La seconda pronuncia della Corte di giustizia Ue riguarda invece una famiglia di cittadini siriani di etnia curda, composta dai genitori e i loro quattro figli, giunti sull’isola greca di Milos il 9 ottobre 2016, dove avevano espresso l’intenzione di presentare una domanda di protezione internazionale.
Tuttavia, solo pochi giorni dopo, la famiglia era stata trasferita in Turchia a seguito di un’operazione congiunta di rimpatrio condotta dalla Grecia e da Frontex. Temendo di essere rimpatriata in Siria dalle autorità turche, la famiglia era poi fuggita in Iraq.

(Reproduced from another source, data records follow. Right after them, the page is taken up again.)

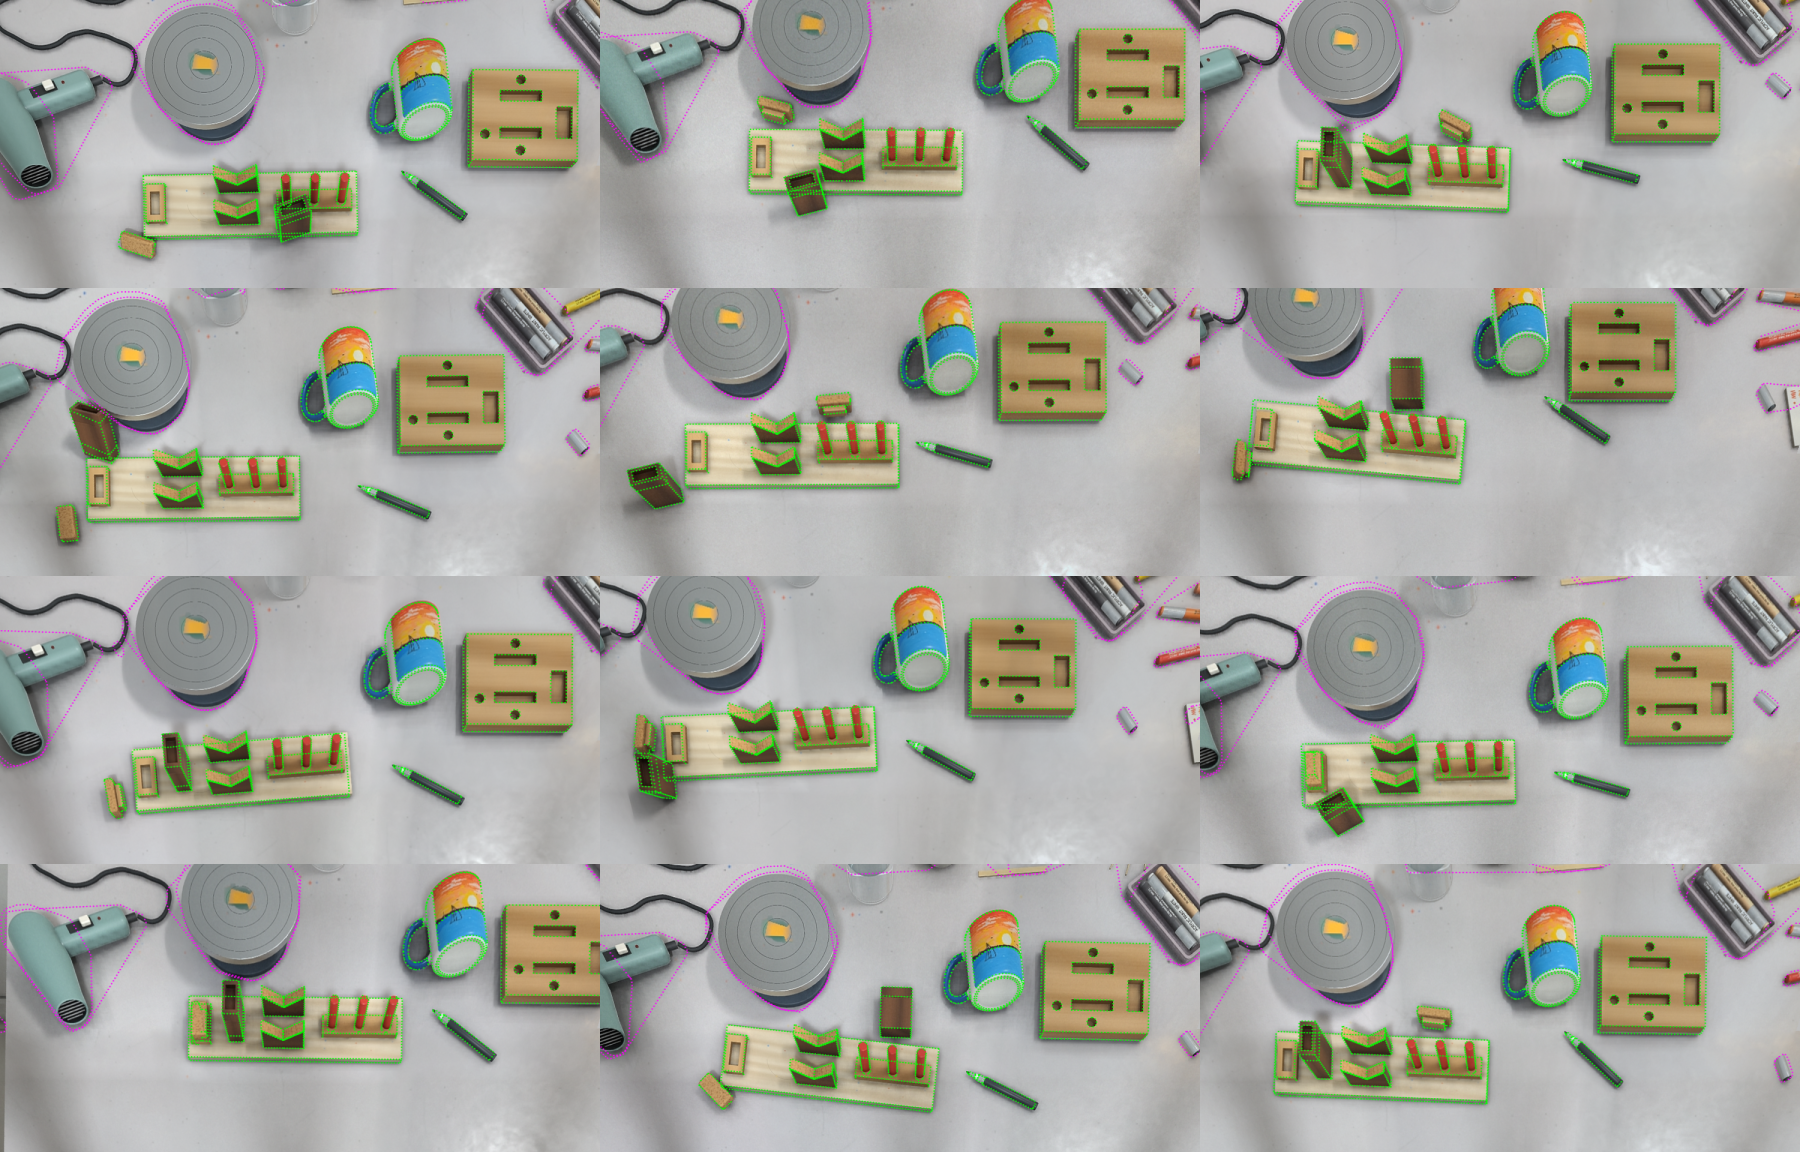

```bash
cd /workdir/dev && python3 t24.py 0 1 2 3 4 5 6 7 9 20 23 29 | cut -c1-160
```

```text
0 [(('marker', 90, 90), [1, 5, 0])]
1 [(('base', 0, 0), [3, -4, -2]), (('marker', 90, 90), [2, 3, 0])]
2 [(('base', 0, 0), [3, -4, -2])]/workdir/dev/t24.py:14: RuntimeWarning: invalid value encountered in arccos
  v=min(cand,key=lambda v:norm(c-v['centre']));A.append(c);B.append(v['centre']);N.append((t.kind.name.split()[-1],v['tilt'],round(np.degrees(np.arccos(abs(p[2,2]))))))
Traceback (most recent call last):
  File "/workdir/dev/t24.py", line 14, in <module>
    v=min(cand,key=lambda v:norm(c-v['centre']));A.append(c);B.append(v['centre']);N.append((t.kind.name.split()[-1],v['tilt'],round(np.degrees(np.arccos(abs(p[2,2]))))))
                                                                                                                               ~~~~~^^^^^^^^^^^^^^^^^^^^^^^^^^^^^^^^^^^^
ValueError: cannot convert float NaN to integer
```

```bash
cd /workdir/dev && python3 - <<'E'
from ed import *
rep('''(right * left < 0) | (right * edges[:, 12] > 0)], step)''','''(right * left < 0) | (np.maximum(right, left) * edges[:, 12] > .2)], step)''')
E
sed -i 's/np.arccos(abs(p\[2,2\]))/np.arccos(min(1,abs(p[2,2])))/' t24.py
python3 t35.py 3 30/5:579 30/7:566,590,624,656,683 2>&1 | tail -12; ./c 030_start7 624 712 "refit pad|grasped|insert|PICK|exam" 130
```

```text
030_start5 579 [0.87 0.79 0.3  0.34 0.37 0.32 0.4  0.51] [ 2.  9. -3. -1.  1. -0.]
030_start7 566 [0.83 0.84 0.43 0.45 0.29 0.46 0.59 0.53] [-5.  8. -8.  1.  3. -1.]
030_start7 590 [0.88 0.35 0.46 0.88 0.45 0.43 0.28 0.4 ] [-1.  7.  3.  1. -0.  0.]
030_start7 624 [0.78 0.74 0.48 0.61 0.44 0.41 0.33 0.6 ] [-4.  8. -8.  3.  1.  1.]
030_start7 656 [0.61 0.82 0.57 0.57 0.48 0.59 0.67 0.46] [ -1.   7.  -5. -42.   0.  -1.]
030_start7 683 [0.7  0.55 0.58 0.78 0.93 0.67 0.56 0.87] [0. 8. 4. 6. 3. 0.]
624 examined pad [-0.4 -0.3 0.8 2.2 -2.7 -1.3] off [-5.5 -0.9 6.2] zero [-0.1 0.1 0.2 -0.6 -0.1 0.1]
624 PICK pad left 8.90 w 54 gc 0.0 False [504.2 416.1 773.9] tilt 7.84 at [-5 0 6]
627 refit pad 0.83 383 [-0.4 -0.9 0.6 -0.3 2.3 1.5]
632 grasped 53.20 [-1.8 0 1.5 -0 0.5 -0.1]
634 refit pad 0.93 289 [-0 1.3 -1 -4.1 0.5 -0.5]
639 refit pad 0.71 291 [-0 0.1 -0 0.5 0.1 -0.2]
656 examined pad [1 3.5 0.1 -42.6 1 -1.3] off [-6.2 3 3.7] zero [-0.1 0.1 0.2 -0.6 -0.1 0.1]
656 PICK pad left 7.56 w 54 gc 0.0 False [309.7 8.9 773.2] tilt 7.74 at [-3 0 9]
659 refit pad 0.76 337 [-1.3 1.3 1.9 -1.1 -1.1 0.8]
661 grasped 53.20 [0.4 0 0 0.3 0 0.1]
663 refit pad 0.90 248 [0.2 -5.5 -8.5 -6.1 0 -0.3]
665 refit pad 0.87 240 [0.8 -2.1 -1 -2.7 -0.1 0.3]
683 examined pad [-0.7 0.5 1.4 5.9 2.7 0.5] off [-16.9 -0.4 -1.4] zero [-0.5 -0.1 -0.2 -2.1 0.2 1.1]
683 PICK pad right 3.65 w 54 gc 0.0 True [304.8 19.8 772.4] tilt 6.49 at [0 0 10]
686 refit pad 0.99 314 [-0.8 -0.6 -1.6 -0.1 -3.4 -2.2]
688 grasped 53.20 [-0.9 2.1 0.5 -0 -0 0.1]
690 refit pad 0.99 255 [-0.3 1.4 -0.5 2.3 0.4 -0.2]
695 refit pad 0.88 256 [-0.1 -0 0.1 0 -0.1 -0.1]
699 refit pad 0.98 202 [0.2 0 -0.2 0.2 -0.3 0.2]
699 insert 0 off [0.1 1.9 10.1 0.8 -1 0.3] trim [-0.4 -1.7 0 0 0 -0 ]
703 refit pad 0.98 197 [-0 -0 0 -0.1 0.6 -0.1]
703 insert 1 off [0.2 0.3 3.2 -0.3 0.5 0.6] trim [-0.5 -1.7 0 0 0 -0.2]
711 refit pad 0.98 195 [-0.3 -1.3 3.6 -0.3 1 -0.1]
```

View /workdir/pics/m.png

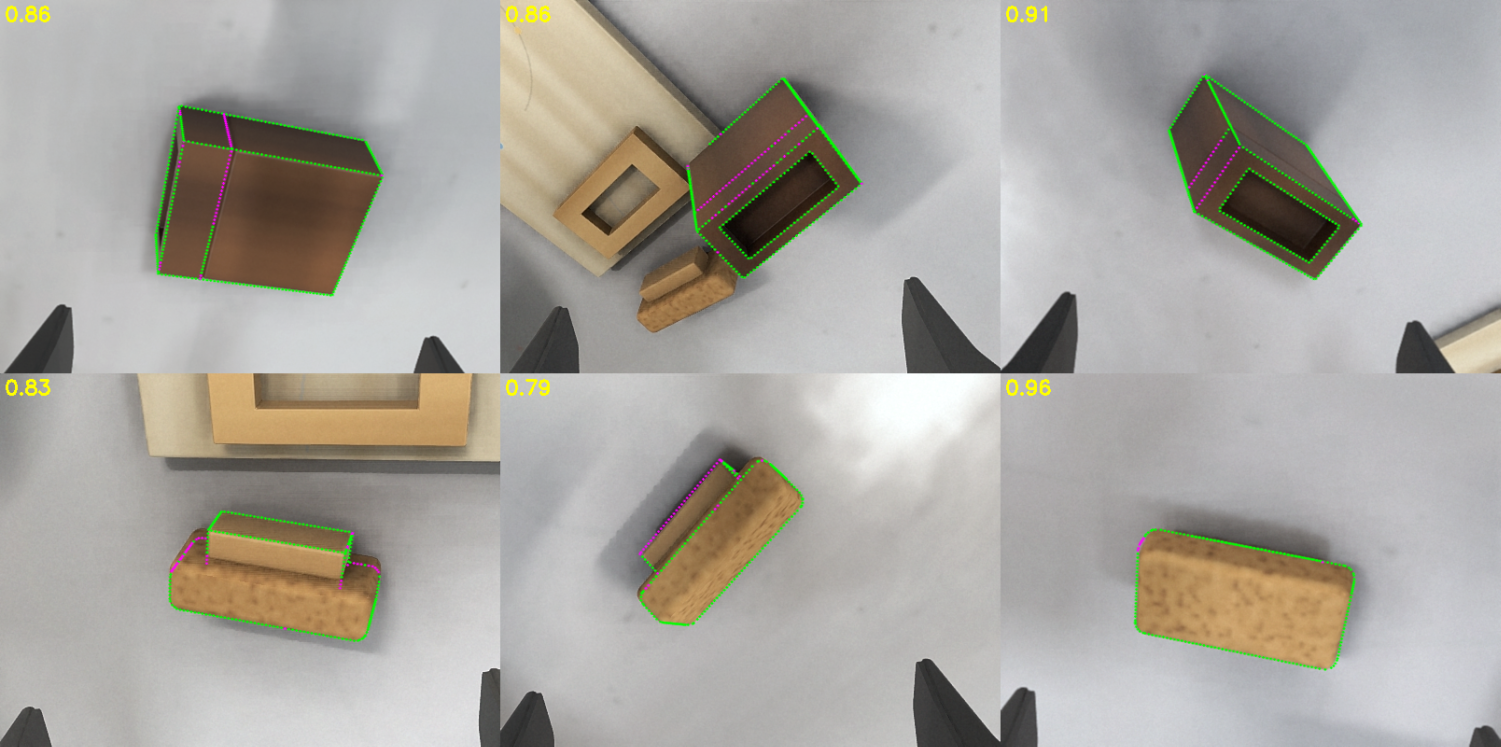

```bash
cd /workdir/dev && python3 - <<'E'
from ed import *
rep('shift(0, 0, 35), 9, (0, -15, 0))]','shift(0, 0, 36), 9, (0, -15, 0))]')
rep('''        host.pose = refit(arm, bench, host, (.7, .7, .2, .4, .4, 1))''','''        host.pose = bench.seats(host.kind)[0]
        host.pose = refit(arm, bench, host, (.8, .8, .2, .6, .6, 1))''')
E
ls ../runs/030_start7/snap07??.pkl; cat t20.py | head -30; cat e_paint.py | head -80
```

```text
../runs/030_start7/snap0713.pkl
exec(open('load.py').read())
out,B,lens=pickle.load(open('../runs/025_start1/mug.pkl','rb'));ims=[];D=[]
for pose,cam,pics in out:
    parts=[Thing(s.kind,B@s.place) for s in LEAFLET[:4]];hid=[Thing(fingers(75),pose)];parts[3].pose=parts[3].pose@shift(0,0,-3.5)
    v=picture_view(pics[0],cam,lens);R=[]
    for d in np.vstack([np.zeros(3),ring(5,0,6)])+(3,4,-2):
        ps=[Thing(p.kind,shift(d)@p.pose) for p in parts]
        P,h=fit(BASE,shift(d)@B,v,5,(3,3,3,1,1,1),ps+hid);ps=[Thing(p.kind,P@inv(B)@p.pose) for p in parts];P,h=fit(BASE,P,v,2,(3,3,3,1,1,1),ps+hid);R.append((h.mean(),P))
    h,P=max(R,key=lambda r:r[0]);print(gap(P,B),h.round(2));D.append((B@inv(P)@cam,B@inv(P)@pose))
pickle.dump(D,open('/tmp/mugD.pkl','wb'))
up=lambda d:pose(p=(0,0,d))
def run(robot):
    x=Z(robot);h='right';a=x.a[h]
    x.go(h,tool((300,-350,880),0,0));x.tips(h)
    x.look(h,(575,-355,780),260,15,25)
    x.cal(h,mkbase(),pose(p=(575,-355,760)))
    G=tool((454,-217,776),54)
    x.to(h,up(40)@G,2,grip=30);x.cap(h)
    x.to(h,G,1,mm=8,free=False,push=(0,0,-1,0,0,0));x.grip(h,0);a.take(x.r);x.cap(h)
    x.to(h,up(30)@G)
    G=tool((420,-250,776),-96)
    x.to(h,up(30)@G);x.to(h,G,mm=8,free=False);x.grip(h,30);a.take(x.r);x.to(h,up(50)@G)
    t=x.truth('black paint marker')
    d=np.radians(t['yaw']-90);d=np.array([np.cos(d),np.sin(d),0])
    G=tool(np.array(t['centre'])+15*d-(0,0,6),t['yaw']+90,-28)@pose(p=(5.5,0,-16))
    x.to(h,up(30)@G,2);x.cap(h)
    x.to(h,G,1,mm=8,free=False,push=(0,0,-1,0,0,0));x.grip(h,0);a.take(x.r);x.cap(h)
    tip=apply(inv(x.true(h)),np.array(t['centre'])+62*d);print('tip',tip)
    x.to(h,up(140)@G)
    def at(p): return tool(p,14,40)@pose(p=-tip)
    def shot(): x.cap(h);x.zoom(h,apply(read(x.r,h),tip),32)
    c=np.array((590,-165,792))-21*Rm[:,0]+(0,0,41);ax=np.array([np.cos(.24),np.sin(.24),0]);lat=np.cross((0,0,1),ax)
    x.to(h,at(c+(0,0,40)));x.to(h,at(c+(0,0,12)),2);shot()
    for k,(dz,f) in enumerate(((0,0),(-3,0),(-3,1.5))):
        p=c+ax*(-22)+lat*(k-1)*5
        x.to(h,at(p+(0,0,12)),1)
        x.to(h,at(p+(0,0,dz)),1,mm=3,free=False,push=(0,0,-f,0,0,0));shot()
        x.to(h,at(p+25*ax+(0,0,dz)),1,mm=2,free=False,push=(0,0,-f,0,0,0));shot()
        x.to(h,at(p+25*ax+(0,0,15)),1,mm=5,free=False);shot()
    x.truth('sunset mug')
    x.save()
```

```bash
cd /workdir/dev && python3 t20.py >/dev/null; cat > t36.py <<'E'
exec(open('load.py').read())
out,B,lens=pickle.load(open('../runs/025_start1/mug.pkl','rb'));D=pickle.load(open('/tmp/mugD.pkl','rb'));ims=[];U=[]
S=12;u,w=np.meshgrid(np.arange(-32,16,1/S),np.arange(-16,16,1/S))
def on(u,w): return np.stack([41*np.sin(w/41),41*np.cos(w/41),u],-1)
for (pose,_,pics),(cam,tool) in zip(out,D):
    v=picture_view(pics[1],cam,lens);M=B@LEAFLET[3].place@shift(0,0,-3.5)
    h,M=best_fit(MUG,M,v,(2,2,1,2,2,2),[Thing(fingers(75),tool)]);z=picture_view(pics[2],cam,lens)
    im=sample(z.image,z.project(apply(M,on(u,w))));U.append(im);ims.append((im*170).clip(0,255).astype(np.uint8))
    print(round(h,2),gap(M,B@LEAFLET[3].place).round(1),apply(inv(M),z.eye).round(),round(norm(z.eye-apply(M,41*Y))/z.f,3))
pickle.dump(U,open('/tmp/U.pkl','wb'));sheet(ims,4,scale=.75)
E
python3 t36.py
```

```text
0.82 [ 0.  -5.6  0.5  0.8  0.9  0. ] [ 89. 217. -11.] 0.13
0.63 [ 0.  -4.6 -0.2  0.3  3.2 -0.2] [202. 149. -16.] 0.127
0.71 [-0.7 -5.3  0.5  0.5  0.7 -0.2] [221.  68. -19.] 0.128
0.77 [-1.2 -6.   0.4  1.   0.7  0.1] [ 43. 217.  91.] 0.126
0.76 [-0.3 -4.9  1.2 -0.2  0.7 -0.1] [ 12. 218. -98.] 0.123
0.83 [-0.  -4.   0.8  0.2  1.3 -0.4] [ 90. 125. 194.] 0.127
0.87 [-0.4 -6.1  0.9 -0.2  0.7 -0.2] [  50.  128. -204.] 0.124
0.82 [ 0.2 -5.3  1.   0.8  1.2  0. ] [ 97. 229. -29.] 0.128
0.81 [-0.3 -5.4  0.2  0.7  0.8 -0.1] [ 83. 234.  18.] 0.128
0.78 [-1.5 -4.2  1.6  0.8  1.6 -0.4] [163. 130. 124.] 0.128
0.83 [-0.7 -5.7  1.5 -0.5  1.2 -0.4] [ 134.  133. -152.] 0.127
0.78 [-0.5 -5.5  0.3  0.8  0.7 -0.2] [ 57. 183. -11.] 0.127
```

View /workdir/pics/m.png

Ritenendo che il trasferimento in Turchia costituisse un respingimento illegittimo e che, durante il trasferimento, fossero stati violati i suoi diritti fondamentali, la famiglia aveva presentato reclamo a Frontex, che lo aveva poi respinto. La famiglia curda aveva poi chiesto al Tribunale dell’Unione Europea di condannare Frontex al risarcimento del danno morale subito.
Nel 2023 il Tribunale aveva respinto il ricorso presentato dalla famiglia per mancanza di nesso causale tra il comportamento asseritamente illegittimo di Frontex e il danno subito. In fase di impugnazione la Corte di Giustizia Ue ha annullato gran parte di quella sentenza, rinviando la causa dinanzi ad esso tenendo conto degli obblighi di Frontex in materia di tutela dei diritti fondamentali delle persone soggette a operazioni congiunte di rimpatrio. In particolare i giudici del Lussemburgo rilevano come il Tribunale dell’Ue abbia sbagliato nel considerare che Frontex fornisse solo assistenza tecnica e operativa agli Stati membri, senza dover verificare l’esistenza di una decisione di rimpatrio.